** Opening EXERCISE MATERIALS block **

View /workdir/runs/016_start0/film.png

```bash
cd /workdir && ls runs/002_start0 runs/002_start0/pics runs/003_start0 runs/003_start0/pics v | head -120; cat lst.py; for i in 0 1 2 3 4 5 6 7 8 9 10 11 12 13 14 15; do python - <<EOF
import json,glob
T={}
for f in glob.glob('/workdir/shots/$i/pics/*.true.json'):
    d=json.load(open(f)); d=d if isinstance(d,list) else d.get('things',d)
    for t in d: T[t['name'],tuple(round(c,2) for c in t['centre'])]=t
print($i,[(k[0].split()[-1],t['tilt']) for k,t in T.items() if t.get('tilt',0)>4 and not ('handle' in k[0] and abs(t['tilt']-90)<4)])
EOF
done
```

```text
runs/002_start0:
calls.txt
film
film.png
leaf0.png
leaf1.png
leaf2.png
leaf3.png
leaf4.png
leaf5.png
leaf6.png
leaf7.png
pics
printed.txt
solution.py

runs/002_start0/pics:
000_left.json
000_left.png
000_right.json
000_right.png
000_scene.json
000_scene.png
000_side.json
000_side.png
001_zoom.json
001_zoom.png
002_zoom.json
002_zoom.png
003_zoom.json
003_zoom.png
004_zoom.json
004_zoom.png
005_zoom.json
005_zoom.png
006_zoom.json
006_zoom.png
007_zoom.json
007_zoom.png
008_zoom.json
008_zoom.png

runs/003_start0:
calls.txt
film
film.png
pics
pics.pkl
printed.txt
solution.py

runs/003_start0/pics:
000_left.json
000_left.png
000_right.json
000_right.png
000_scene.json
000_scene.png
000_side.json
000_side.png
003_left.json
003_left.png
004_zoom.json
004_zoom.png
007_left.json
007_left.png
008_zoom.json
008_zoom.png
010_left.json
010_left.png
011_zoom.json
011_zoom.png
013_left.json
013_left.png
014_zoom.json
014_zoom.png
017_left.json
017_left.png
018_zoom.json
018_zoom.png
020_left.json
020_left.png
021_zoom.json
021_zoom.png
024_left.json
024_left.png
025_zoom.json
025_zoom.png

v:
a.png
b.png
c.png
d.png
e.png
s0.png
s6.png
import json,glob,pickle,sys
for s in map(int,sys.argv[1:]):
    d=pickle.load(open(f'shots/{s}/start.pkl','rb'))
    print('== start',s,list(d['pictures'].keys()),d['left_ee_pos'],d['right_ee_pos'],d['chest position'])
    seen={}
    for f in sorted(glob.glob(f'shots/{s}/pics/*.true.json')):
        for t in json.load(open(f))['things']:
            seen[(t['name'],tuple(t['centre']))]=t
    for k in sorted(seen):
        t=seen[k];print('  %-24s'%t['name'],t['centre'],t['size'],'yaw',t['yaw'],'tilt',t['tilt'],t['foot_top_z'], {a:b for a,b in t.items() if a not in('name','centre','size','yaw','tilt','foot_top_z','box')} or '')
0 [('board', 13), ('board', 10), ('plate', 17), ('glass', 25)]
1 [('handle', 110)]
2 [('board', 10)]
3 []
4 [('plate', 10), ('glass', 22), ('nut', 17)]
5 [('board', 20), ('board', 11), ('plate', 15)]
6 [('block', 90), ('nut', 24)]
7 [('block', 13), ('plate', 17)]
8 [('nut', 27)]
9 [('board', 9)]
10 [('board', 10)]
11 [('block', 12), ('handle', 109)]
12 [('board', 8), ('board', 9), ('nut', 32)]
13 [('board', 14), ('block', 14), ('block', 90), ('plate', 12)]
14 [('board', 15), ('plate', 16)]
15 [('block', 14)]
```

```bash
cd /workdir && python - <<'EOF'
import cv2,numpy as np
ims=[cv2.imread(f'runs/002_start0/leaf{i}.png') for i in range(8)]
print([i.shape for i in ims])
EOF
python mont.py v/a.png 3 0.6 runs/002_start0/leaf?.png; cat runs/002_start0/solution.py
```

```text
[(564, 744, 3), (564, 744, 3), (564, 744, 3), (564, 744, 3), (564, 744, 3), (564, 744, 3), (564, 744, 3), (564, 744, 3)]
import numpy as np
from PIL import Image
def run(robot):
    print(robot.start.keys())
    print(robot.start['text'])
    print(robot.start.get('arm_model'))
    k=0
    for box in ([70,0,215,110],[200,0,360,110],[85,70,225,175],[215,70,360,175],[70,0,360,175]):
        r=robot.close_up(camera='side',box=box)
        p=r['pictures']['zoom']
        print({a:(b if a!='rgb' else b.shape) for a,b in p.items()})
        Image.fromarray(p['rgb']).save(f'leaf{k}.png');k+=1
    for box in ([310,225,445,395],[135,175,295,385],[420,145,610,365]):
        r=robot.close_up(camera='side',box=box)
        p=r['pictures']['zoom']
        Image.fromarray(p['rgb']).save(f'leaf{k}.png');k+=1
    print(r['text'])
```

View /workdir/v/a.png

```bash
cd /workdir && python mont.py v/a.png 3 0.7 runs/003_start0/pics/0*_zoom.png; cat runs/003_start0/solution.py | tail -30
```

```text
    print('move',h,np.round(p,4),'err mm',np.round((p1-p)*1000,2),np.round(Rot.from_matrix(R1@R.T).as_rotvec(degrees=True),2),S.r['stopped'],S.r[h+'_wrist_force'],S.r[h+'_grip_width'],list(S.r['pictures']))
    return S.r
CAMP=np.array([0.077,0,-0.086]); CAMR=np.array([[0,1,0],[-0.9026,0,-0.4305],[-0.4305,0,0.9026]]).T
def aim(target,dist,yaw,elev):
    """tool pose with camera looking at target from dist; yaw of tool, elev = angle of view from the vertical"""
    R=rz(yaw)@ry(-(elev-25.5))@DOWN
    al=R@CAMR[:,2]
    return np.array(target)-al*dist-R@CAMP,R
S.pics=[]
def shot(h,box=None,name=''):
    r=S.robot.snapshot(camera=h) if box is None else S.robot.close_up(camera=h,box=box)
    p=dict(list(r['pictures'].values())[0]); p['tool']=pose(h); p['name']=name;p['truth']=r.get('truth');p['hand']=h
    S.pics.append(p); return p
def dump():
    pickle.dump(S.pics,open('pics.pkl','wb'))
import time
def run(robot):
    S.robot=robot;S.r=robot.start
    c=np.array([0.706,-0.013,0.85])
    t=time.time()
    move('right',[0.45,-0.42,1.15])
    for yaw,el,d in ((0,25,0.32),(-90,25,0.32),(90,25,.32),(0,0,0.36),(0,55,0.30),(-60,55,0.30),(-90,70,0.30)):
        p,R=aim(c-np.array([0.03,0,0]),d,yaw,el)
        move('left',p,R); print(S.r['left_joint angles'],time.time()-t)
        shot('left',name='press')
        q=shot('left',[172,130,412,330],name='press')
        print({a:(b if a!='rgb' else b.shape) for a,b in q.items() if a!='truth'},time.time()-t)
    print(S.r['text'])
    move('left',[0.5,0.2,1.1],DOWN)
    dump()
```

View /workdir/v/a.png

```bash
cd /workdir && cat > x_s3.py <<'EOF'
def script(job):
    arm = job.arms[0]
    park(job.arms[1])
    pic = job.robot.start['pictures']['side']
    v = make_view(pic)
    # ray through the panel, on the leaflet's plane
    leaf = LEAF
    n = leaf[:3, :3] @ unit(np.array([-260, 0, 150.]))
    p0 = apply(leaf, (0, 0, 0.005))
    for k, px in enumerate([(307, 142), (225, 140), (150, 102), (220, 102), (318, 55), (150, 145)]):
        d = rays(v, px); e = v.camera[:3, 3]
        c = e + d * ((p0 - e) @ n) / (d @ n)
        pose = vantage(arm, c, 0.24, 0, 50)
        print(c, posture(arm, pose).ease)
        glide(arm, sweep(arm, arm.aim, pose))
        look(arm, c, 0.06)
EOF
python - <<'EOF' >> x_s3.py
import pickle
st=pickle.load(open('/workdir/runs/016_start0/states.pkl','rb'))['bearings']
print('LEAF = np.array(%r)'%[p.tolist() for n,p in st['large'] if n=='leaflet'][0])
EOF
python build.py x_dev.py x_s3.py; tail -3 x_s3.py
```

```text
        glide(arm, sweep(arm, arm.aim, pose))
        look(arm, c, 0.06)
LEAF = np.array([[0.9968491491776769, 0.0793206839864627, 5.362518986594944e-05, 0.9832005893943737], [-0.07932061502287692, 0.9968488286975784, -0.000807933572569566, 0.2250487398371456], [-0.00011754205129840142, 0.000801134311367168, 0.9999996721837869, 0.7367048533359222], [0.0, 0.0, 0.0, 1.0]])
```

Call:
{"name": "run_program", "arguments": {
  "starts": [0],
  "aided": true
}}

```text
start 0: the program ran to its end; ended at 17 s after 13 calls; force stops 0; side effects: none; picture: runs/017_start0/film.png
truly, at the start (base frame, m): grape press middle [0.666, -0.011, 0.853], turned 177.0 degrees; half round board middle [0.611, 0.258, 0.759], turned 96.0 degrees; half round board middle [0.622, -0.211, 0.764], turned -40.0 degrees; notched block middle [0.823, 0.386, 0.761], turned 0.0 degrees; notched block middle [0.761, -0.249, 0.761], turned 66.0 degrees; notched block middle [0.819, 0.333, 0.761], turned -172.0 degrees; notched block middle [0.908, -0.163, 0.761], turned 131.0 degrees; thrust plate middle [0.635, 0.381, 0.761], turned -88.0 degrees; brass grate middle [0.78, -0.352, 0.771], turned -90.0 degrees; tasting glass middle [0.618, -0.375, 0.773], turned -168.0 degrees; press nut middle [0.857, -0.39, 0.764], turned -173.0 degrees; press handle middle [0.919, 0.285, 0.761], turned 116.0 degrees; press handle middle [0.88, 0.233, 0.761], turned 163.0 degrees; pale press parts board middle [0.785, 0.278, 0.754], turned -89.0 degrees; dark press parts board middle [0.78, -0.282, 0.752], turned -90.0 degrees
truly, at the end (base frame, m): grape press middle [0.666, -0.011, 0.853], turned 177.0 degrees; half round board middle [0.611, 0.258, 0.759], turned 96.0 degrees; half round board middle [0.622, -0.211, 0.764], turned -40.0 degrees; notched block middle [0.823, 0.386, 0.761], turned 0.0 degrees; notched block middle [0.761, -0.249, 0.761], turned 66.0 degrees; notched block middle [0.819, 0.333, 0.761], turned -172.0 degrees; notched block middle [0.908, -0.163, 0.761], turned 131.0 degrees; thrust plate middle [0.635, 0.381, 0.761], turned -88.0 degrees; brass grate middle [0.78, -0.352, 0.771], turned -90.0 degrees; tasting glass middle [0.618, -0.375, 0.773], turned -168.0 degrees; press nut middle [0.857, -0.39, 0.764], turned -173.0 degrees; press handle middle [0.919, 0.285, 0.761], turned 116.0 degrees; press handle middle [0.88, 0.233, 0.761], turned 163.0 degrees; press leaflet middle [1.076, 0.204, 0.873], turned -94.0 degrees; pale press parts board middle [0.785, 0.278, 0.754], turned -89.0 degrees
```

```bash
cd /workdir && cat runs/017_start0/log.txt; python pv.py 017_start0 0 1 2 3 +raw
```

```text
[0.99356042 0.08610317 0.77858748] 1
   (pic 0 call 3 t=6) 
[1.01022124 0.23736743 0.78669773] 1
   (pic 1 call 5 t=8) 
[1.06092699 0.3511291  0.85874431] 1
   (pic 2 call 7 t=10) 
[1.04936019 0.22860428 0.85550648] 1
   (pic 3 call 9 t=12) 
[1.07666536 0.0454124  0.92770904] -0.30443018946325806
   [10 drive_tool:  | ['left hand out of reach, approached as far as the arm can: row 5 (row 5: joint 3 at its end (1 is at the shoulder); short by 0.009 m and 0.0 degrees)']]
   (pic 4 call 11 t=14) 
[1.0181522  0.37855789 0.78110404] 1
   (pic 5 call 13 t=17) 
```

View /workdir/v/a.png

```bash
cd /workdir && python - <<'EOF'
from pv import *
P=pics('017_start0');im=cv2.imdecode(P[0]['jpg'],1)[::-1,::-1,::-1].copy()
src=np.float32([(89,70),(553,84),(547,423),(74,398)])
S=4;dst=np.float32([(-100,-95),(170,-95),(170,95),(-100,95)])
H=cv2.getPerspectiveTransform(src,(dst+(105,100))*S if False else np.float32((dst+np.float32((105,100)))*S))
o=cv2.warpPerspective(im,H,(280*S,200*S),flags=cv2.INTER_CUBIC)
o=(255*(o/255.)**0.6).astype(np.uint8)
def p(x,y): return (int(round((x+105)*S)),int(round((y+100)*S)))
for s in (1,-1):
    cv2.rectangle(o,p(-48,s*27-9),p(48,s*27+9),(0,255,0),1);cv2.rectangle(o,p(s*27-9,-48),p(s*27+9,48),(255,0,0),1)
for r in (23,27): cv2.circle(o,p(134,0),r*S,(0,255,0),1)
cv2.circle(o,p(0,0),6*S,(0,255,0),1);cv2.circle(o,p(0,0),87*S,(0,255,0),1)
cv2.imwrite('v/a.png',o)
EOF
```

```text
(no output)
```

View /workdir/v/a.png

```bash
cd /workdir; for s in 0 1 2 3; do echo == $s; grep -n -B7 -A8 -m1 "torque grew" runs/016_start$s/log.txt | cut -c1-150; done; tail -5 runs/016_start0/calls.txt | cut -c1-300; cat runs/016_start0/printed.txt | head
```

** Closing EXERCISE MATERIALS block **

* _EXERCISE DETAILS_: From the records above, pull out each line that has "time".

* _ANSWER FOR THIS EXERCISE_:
import time
    t=time.time()
        move('left',p,R); print(S.r['left_joint angles'],time.time()-t)
        print({a:(b if a!='rgb' else b.shape) for a,b in q.items() if a!='truth'},time.time()-t)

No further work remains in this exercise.